Denis Meyer

Meltdown : l’incroyable succès des bars pour geeks

En associant bière et jeu vidéo, 3 Parisiens se sont constitués un véritable petit empire

En 2012, 3 parisiens ouvrent leur premier bar autour d’un concept simple : mélanger jeu vidéo et fête. 4 ans après, les fondateurs ont créé un petit empire avec plus de 15 spots en Europe et une team de gamers. StreetPress rejoue la partie.

Passage Thiéré, Paris 11e – Comme chaque samedi, le Meltdown est noir de monde. Derrière le zinc, un brun en t-shirt noir barré d’une inscription « staff » enchaîne les cocktails. Pour passer commande, il faut se faufiler entre les groupes de danseurs agglutinés sur la piste centrale et les spectateurs des parties de jeux vidéo. « C’est sûr qu’on est mieux chez soi pour se concentrer », lâche Maxime absorbé par sa partie de League of Legends sur PC. Il complète tout sourire :

« Mais c’est plus fun de se retrouver avec plein de monde pour faire ce qu’on aime. »

C’est là toute l’originalité du concept : regrouper dans un même lieu gamers et fêtards. On vient au Melt’ pour boire et faire la teuf, mais aussi et surtout quelques parties. Tous les hits du moment sont là, gratuitement mis à la disposition du client : League of Legend, Heroes of the Storm, Street Fighter V… Ici, le gaming est un sport comme un autre. Les clients sont à la fois pratiquants et spectateurs. Le bar a même ses peoples : les stars du e-sport y passent régulièrement. Ce samedi soir, Kayane, une championne de Street Fighter, serait dans les locaux nous assurent quelques-uns de ses fans.

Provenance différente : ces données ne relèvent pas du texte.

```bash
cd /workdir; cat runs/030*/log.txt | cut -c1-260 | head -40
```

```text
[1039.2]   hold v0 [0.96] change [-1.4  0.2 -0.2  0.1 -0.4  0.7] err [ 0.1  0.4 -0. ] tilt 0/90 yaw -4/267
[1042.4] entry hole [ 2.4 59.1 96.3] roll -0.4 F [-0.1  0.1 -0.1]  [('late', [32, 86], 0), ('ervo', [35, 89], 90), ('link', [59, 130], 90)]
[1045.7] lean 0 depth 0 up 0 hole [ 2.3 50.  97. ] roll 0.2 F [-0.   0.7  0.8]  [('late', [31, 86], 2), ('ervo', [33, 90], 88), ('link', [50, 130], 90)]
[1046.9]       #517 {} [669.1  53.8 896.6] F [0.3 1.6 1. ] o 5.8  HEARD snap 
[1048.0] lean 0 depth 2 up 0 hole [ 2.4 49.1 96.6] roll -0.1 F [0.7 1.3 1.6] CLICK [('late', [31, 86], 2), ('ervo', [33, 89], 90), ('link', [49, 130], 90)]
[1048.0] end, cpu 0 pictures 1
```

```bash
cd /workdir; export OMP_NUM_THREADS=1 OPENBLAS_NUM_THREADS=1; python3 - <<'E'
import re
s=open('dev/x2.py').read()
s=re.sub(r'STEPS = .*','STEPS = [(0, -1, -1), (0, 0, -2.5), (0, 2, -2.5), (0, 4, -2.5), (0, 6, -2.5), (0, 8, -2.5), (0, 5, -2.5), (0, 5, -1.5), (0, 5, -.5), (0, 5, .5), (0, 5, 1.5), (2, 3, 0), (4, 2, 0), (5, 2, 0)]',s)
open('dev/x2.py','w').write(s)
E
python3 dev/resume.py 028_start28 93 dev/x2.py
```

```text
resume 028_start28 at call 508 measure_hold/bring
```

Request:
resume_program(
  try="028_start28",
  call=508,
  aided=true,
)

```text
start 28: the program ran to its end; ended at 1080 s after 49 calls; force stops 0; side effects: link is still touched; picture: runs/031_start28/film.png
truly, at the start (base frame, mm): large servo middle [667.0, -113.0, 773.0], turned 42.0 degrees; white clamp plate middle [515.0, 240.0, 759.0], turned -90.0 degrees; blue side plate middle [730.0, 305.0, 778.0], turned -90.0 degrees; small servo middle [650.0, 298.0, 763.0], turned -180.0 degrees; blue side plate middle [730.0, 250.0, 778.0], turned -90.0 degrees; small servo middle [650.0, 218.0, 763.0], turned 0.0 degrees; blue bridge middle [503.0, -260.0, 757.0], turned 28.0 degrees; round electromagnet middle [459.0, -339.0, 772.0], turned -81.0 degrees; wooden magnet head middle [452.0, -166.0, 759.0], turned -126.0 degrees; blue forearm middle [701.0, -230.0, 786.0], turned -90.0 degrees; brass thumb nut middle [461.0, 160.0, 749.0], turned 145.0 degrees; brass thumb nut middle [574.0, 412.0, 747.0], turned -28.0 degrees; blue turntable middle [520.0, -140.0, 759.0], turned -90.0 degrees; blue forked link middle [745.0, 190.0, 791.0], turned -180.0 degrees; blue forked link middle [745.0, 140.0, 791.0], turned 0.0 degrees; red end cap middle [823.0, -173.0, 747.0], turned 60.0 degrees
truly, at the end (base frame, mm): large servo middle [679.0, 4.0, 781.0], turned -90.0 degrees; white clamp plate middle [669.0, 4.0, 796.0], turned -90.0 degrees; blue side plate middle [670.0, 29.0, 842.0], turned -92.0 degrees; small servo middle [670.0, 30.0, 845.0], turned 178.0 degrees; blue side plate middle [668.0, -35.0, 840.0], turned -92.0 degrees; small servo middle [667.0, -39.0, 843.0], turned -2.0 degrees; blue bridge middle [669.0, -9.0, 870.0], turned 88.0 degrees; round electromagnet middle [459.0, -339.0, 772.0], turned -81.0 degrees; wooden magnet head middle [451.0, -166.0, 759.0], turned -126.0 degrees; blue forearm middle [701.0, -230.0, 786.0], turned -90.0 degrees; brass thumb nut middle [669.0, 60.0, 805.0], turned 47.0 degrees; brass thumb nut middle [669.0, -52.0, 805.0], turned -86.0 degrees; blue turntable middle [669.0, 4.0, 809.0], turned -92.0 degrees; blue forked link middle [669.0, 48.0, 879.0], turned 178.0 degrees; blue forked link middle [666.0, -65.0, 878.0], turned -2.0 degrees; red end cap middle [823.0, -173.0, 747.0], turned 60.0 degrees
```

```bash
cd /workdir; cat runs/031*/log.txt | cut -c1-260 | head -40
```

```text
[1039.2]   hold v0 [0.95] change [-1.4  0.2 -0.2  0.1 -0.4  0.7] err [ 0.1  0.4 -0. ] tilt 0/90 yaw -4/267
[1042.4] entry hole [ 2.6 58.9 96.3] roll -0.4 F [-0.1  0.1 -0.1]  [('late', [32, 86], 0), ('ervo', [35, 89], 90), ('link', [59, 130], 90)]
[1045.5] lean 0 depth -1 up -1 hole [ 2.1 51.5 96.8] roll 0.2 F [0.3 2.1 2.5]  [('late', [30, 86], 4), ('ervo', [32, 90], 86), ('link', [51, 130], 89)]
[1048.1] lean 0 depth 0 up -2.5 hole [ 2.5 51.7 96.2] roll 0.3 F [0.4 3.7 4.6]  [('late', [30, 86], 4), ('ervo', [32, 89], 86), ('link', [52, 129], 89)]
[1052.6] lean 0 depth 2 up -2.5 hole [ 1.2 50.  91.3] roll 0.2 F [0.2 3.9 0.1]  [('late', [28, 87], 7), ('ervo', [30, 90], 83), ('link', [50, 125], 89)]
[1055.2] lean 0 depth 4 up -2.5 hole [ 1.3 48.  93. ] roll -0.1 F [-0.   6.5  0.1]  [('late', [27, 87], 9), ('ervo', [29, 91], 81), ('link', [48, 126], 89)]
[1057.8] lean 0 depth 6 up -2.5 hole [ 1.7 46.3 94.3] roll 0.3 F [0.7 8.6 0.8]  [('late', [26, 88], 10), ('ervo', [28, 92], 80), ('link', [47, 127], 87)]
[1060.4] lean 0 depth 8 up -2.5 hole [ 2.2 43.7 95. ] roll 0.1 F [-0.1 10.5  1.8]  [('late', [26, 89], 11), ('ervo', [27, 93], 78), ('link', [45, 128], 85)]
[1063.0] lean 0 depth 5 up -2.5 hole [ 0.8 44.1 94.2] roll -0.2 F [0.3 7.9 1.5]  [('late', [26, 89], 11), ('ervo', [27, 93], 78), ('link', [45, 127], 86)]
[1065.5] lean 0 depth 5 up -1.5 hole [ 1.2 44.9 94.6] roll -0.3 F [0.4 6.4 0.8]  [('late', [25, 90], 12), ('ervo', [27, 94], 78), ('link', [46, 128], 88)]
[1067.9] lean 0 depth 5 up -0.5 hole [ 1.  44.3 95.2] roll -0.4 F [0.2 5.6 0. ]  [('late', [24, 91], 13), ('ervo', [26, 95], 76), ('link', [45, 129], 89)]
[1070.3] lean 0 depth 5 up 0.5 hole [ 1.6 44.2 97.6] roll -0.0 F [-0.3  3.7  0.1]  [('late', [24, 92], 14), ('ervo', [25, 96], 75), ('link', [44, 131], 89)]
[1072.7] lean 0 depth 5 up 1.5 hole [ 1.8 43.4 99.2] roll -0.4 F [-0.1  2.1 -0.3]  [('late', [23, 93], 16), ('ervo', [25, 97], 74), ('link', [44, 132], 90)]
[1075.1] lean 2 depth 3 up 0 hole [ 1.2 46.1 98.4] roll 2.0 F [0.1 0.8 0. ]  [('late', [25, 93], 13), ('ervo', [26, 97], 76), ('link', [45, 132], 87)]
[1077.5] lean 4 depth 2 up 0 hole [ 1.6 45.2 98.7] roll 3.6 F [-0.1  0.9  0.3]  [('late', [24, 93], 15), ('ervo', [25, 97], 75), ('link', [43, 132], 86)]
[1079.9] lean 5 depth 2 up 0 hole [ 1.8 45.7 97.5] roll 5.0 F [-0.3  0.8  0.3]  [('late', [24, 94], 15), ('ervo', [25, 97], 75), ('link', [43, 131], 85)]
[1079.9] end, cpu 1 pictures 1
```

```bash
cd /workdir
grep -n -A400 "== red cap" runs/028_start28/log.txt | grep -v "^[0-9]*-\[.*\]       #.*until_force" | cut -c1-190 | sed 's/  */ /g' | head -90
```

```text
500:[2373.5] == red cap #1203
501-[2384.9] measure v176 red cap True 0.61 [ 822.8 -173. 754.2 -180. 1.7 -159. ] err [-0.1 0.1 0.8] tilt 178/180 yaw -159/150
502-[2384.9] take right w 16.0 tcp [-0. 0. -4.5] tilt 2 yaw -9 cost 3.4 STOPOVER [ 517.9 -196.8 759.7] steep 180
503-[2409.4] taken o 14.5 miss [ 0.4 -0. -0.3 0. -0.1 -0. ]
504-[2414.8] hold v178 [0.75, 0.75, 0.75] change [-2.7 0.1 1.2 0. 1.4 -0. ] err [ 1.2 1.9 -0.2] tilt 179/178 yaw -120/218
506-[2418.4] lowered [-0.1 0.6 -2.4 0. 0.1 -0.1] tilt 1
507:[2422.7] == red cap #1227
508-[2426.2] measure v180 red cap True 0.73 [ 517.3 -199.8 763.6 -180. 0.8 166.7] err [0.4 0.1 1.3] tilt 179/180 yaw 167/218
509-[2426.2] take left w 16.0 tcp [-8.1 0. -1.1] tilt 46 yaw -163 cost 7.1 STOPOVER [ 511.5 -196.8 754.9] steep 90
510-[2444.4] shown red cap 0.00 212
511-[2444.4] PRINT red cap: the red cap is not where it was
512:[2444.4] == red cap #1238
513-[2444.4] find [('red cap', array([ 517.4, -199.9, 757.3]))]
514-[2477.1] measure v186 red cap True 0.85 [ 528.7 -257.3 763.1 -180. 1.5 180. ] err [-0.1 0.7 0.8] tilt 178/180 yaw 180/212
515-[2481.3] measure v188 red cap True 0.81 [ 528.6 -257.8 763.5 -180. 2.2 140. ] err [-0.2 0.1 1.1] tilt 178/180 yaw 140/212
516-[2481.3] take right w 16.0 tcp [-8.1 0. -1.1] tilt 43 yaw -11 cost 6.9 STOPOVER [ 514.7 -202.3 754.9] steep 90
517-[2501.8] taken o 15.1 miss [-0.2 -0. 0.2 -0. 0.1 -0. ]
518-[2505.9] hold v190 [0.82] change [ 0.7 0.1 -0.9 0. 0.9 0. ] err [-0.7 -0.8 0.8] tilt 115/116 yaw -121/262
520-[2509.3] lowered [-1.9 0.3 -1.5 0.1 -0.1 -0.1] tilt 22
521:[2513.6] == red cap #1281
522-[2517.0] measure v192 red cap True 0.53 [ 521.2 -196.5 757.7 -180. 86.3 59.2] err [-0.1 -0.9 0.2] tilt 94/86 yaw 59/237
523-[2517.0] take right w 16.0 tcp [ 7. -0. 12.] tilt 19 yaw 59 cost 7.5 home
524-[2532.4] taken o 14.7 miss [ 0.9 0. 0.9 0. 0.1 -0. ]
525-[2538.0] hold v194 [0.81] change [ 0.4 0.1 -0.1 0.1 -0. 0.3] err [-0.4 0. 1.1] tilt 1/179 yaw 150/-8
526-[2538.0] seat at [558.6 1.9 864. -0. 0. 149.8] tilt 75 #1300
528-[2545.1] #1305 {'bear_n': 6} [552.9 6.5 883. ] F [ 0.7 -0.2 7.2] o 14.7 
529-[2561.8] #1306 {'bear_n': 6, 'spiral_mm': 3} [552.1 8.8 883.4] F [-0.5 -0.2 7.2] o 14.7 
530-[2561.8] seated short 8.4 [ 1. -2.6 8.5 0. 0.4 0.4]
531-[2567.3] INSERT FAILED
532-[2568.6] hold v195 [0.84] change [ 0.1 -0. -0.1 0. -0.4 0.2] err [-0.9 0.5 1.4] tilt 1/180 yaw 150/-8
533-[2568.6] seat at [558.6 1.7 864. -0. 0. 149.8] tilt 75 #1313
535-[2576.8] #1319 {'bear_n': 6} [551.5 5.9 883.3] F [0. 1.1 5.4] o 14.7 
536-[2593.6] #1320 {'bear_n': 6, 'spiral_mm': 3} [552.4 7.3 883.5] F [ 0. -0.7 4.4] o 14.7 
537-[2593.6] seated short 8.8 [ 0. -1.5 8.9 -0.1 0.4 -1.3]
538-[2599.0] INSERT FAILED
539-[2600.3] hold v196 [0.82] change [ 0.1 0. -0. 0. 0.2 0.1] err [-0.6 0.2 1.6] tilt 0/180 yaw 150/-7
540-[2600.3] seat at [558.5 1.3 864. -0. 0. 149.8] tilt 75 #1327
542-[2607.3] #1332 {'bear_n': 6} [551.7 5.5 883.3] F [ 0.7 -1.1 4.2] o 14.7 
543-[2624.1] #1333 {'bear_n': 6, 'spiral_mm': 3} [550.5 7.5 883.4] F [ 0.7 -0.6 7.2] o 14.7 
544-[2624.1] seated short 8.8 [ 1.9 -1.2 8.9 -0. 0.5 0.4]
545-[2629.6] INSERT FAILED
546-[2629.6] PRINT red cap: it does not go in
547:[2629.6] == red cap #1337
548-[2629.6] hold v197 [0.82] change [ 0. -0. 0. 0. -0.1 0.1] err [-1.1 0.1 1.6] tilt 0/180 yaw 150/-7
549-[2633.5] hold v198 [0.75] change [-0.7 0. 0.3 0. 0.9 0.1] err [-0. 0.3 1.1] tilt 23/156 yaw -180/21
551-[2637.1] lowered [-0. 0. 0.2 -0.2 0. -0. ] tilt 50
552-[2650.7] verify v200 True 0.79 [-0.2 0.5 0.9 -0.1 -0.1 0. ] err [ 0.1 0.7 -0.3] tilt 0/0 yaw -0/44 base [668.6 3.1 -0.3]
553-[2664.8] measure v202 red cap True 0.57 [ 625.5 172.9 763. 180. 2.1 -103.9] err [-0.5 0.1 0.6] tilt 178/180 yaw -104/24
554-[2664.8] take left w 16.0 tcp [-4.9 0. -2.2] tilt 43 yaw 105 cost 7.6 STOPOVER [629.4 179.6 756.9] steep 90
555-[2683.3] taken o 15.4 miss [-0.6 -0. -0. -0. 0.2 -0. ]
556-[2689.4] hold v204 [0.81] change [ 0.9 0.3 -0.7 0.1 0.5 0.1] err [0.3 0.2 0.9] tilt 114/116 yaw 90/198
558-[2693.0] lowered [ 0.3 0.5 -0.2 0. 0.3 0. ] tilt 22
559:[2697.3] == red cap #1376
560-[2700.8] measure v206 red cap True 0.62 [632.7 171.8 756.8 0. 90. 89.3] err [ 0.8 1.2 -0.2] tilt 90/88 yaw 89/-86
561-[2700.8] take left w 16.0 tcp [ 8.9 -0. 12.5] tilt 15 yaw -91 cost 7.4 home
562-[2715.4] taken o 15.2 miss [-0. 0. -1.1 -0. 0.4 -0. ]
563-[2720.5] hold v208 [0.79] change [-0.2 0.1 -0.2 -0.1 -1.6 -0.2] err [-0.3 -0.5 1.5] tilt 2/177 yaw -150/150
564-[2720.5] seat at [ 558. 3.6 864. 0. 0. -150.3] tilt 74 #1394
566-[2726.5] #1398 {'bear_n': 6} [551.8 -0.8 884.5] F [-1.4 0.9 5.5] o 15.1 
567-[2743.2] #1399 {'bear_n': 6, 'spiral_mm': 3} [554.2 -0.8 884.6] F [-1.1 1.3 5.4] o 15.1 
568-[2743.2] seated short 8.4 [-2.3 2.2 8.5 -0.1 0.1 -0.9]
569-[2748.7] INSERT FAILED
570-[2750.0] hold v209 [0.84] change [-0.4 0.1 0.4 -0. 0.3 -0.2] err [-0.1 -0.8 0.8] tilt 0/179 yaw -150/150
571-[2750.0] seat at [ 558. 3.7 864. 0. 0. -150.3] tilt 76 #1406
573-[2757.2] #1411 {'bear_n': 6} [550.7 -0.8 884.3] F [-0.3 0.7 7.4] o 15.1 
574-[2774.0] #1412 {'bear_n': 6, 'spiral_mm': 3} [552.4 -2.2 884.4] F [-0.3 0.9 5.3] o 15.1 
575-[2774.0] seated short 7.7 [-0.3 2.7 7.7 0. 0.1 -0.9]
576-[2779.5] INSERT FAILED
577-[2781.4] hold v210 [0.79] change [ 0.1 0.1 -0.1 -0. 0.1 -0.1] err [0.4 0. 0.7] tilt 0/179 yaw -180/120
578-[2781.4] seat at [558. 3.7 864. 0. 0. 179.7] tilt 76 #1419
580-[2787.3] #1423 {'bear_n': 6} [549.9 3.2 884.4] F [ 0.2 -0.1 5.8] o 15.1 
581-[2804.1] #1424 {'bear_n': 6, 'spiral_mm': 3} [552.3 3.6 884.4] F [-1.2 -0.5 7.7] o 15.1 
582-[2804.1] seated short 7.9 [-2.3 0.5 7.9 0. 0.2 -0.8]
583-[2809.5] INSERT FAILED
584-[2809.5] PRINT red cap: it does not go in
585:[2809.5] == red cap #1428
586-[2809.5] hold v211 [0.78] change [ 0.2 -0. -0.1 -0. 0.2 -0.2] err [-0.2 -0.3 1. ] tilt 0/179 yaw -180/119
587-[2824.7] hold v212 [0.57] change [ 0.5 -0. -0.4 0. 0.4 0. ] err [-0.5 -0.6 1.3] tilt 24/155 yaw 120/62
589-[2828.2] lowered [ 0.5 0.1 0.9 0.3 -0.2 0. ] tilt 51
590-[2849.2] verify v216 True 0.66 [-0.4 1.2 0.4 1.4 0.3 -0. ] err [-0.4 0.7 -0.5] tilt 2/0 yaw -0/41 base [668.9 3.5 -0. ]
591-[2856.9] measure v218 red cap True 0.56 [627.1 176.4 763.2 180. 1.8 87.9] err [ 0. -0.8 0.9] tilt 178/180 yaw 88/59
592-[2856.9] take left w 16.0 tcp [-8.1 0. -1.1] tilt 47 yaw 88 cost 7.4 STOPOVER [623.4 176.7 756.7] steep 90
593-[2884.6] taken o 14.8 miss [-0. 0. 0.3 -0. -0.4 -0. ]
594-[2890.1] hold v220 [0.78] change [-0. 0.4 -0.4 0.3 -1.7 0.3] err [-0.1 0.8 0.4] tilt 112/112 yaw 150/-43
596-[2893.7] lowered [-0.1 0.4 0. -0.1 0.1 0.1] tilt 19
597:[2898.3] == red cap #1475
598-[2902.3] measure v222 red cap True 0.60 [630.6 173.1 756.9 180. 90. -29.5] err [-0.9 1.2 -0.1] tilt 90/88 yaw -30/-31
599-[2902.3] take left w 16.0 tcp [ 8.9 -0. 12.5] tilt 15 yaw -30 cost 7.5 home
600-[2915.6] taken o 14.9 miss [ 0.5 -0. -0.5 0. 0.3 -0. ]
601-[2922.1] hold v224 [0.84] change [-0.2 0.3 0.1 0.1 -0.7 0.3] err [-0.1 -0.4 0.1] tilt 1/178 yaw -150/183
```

Tu peux danser ou jouer! / Crédits : Denis Meyer

Du côté gamers, ça ne rigole pas. / Crédits : Denis Meyer

Le Meltdown a su proposer aux geeks un spot ultime pour faire la fête, ce qui a fait son succès. En quatre ans seulement, ses trois fondateurs ont ouvert plus d’une quinzaine de bars disséminés dans plusieurs pays d’Europe, un magazine et même une équipe de joueurs sponsorisés. Un véritable empire.

LE PREMIER BAR

Situés dans un immeuble discret près de Château d’Eau, les bureaux de Meltdown ont tout de la start-up. Les murs blancs sont encore neufs et impersonnels. En guise de déco, des présentoirs en carton aux couleurs des jeux du moment. Dans l’open space studieux, un employé teste un jeu de tirs récemment sorti. C’est dans l’une des deux salles de réunion que Sophia Metz et Manolack Sana Nikone, les dirigeants de l’entreprise, nous reçoivent entre deux rendez-vous. Ces parisiens quasi-trentenaires ont fondé la société avec leur associé Yann-Cédric Mainguy.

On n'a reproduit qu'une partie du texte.